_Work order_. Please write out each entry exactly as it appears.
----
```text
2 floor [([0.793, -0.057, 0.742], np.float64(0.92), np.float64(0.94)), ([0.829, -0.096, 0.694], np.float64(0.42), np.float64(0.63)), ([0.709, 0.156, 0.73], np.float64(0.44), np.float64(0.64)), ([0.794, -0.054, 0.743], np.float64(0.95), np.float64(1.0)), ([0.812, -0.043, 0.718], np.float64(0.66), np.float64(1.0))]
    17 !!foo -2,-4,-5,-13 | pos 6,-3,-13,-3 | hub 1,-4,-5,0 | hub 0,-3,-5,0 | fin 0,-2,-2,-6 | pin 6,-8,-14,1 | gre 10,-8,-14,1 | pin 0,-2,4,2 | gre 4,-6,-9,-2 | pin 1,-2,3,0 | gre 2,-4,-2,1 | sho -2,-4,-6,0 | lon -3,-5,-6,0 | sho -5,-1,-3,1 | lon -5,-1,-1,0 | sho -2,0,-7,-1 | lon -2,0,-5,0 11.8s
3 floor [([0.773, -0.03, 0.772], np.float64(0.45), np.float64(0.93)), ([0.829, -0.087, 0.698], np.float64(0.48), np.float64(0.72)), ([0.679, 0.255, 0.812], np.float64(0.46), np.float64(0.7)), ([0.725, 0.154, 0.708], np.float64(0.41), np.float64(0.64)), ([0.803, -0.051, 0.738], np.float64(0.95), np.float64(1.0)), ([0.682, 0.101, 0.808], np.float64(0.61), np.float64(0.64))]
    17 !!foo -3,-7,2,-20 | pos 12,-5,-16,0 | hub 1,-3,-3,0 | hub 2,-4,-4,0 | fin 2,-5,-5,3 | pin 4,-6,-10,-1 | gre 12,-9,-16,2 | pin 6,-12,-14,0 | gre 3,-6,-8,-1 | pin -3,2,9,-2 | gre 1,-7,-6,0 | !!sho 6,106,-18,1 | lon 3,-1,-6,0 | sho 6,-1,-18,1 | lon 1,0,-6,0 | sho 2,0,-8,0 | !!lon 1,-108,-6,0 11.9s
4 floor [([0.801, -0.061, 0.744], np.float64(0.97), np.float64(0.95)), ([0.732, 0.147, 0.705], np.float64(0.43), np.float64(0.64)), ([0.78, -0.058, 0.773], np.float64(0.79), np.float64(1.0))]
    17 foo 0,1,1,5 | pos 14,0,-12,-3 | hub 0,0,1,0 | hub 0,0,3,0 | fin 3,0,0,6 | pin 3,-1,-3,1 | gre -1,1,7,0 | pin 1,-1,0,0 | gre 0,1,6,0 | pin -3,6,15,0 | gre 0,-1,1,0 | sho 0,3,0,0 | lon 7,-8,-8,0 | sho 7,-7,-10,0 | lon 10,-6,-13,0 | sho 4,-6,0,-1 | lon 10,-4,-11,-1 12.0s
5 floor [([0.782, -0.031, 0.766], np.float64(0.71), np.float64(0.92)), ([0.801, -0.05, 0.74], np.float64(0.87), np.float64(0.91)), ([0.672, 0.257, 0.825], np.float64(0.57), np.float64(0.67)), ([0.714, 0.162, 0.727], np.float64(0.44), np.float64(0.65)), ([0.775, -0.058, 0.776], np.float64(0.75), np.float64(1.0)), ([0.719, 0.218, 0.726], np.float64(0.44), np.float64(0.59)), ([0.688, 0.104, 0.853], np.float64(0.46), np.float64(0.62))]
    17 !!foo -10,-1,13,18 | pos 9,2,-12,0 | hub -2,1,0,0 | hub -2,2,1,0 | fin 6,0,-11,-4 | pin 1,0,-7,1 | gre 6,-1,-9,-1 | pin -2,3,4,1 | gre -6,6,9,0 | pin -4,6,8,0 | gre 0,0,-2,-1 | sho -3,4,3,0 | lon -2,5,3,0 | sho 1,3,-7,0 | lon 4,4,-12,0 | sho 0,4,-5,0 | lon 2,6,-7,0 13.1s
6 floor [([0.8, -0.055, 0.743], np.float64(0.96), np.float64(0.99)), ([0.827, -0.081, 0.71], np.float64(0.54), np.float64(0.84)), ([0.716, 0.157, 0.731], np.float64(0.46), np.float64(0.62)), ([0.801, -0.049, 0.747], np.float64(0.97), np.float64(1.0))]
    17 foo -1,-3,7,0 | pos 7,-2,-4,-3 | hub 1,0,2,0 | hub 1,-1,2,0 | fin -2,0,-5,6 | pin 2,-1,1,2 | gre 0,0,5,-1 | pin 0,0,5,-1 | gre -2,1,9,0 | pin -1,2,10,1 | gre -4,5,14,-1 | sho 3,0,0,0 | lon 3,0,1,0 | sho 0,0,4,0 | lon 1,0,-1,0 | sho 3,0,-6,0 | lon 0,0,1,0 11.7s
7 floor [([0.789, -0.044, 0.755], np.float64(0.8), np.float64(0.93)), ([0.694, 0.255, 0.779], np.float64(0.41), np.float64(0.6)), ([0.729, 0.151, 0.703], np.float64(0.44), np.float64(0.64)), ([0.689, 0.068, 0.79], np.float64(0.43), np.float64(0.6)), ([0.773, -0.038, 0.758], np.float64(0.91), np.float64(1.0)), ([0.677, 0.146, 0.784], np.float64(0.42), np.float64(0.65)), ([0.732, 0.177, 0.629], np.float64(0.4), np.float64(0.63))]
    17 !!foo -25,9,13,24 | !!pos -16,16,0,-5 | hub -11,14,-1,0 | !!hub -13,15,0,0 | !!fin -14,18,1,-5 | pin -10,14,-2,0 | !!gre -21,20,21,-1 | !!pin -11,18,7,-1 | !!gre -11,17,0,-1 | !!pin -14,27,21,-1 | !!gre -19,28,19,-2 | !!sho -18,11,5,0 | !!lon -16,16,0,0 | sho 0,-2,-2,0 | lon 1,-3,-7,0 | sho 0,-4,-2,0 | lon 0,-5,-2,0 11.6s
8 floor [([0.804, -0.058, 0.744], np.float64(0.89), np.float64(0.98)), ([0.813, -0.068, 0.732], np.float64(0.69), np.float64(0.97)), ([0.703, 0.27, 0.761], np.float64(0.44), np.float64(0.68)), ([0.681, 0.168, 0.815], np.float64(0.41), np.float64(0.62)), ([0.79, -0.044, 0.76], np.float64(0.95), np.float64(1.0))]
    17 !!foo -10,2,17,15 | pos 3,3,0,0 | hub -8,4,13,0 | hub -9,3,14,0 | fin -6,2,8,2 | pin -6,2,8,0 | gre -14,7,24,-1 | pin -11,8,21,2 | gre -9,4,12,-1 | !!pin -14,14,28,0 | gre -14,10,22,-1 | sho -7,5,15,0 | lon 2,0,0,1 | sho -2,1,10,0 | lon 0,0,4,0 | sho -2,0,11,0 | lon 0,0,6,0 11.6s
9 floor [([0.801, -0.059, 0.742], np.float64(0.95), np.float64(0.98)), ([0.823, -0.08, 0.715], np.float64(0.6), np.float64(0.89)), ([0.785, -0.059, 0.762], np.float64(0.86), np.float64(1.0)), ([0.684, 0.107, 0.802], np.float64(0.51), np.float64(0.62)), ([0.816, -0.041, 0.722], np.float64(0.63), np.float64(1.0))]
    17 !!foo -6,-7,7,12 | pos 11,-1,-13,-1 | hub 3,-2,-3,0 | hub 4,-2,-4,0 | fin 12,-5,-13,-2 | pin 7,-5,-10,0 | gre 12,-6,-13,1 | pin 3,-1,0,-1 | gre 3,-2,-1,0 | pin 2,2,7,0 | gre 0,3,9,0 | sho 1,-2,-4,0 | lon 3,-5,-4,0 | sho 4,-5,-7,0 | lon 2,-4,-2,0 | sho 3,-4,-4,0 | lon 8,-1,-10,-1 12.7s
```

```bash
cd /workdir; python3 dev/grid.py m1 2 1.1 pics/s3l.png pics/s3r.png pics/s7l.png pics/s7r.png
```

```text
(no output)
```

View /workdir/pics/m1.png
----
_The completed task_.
```text
2 floor [([0.793, -0.057, 0.742], np.float64(0.92), np.float64(0.94)), ([0.829, -0.096, 0.694], np.float64(0.42), np.float64(0.63)), ([0.709, 0.156, 0.73], np.float64(0.44), np.float64(0.64)), ([0.794, -0.054, 0.743], np.float64(0.95), np.float64(1.0)), ([0.812, -0.043, 0.718], np.float64(0.66), np.float64(1.0))]
    17 !!foo -2,-4,-5,-13 | pos 6,-3,-13,-3 | hub 1,-4,-5,0 | hub 0,-3,-5,0 | fin 0,-2,-2,-6 | pin 6,-8,-14,1 | gre 10,-8,-14,1 | pin 0,-2,4,2 | gre 4,-6,-9,-2 | pin 1,-2,3,0 | gre 2,-4,-2,1 | sho -2,-4,-6,0 | lon -3,-5,-6,0 | sho -5,-1,-3,1 | lon -5,-1,-1,0 | sho -2,0,-7,-1 | lon -2,0,-5,0 11.8s
3 floor [([0.773, -0.03, 0.772], np.float64(0.45), np.float64(0.93)), ([0.829, -0.087, 0.698], np.float64(0.48), np.float64(0.72)), ([0.679, 0.255, 0.812], np.float64(0.46), np.float64(0.7)), ([0.725, 0.154, 0.708], np.float64(0.41), np.float64(0.64)), ([0.803, -0.051, 0.738], np.float64(0.95), np.float64(1.0)), ([0.682, 0.101, 0.808], np.float64(0.61), np.float64(0.64))]
    17 !!foo -3,-7,2,-20 | pos 12,-5,-16,0 | hub 1,-3,-3,0 | hub 2,-4,-4,0 | fin 2,-5,-5,3 | pin 4,-6,-10,-1 | gre 12,-9,-16,2 | pin 6,-12,-14,0 | gre 3,-6,-8,-1 | pin -3,2,9,-2 | gre 1,-7,-6,0 | !!sho 6,106,-18,1 | lon 3,-1,-6,0 | sho 6,-1,-18,1 | lon 1,0,-6,0 | sho 2,0,-8,0 | !!lon 1,-108,-6,0 11.9s
4 floor [([0.801, -0.061, 0.744], np.float64(0.97), np.float64(0.95)), ([0.732, 0.147, 0.705], np.float64(0.43), np.float64(0.64)), ([0.78, -0.058, 0.773], np.float64(0.79), np.float64(1.0))]
    17 foo 0,1,1,5 | pos 14,0,-12,-3 | hub 0,0,1,0 | hub 0,0,3,0 | fin 3,0,0,6 | pin 3,-1,-3,1 | gre -1,1,7,0 | pin 1,-1,0,0 | gre 0,1,6,0 | pin -3,6,15,0 | gre 0,-1,1,0 | sho 0,3,0,0 | lon 7,-8,-8,0 | sho 7,-7,-10,0 | lon 10,-6,-13,0 | sho 4,-6,0,-1 | lon 10,-4,-11,-1 12.0s
5 floor [([0.782, -0.031, 0.766], np.float64(0.71), np.float64(0.92)), ([0.801, -0.05, 0.74], np.float64(0.87), np.float64(0.91)), ([0.672, 0.257, 0.825], np.float64(0.57), np.float64(0.67)), ([0.714, 0.162, 0.727], np.float64(0.44), np.float64(0.65)), ([0.775, -0.058, 0.776], np.float64(0.75), np.float64(1.0)), ([0.719, 0.218, 0.726], np.float64(0.44), np.float64(0.59)), ([0.688, 0.104, 0.853], np.float64(0.46), np.float64(0.62))]
    17 !!foo -10,-1,13,18 | pos 9,2,-12,0 | hub -2,1,0,0 | hub -2,2,1,0 | fin 6,0,-11,-4 | pin 1,0,-7,1 | gre 6,-1,-9,-1 | pin -2,3,4,1 | gre -6,6,9,0 | pin -4,6,8,0 | gre 0,0,-2,-1 | sho -3,4,3,0 | lon -2,5,3,0 | sho 1,3,-7,0 | lon 4,4,-12,0 | sho 0,4,-5,0 | lon 2,6,-7,0 13.1s
6 floor [([0.8, -0.055, 0.743], np.float64(0.96), np.float64(0.99)), ([0.827, -0.081, 0.71], np.float64(0.54), np.float64(0.84)), ([0.716, 0.157, 0.731], np.float64(0.46), np.float64(0.62)), ([0.801, -0.049, 0.747], np.float64(0.97), np.float64(1.0))]
    17 foo -1,-3,7,0 | pos 7,-2,-4,-3 | hub 1,0,2,0 | hub 1,-1,2,0 | fin -2,0,-5,6 | pin 2,-1,1,2 | gre 0,0,5,-1 | pin 0,0,5,-1 | gre -2,1,9,0 | pin -1,2,10,1 | gre -4,5,14,-1 | sho 3,0,0,0 | lon 3,0,1,0 | sho 0,0,4,0 | lon 1,0,-1,0 | sho 3,0,-6,0 | lon 0,0,1,0 11.7s
7 floor [([0.789, -0.044, 0.755], np.float64(0.8), np.float64(0.93)), ([0.694, 0.255, 0.779], np.float64(0.41), np.float64(0.6)), ([0.729, 0.151, 0.703], np.float64(0.44), np.float64(0.64)), ([0.689, 0.068, 0.79], np.float64(0.43), np.float64(0.6)), ([0.773, -0.038, 0.758], np.float64(0.91), np.float64(1.0)), ([0.677, 0.146, 0.784], np.float64(0.42), np.float64(0.65)), ([0.732, 0.177, 0.629], np.float64(0.4), np.float64(0.63))]
    17 !!foo -25,9,13,24 | !!pos -16,16,0,-5 | hub -11,14,-1,0 | !!hub -13,15,0,0 | !!fin -14,18,1,-5 | pin -10,14,-2,0 | !!gre -21,20,21,-1 | !!pin -11,18,7,-1 | !!gre -11,17,0,-1 | !!pin -14,27,21,-1 | !!gre -19,28,19,-2 | !!sho -18,11,5,0 | !!lon -16,16,0,0 | sho 0,-2,-2,0 | lon 1,-3,-7,0 | sho 0,-4,-2,0 | lon 0,-5,-2,0 11.6s
8 floor [([0.804, -0.058, 0.744], np.float64(0.89), np.float64(0.98)), ([0.813, -0.068, 0.732], np.float64(0.69), np.float64(0.97)), ([0.703, 0.27, 0.761], np.float64(0.44), np.float64(0.68)), ([0.681, 0.168, 0.815], np.float64(0.41), np.float64(0.62)), ([0.79, -0.044, 0.76], np.float64(0.95), np.float64(1.0))]
    17 !!foo -10,2,17,15 | pos 3,3,0,0 | hub -8,4,13,0 | hub -9,3,14,0 | fin -6,2,8,2 | pin -6,2,8,0 | gre -14,7,24,-1 | pin -11,8,21,2 | gre -9,4,12,-1 | !!pin -14,14,28,0 | gre -14,10,22,-1 | sho -7,5,15,0 | lon 2,0,0,1 | sho -2,1,10,0 | lon 0,0,4,0 | sho -2,0,11,0 | lon 0,0,6,0 11.6s
9 floor [([0.801, -0.059, 0.742], np.float64(0.95), np.float64(0.98)), ([0.823, -0.08, 0.715], np.float64(0.6), np.float64(0.89)), ([0.785, -0.059, 0.762], np.float64(0.86), np.float64(1.0)), ([0.684, 0.107, 0.802], np.float64(0.51), np.float64(0.62)), ([0.816, -0.041, 0.722], np.float64(0.63), np.float64(1.0))]
    17 !!foo -6,-7,7,12 | pos 11,-1,-13,-1 | hub 3,-2,-3,0 | hub 4,-2,-4,0 | fin 12,-5,-13,-2 | pin 7,-5,-10,0 | gre 12,-6,-13,1 | pin 3,-1,0,-1 | gre 3,-2,-1,0 | pin 2,2,7,0 | gre 0,3,9,0 | sho 1,-2,-4,0 | lon 3,-5,-4,0 | sho 4,-5,-7,0 | lon 2,-4,-2,0 | sho 3,-4,-4,0 | lon 8,-1,-10,-1 12.7s
```

```bash
cd /workdir; python3 dev/grid.py m1 2 1.1 pics/s3l.png pics/s3r.png pics/s7l.png pics/s7r.png
```

```text
(no output)
```

View /workdir/pics/m1.png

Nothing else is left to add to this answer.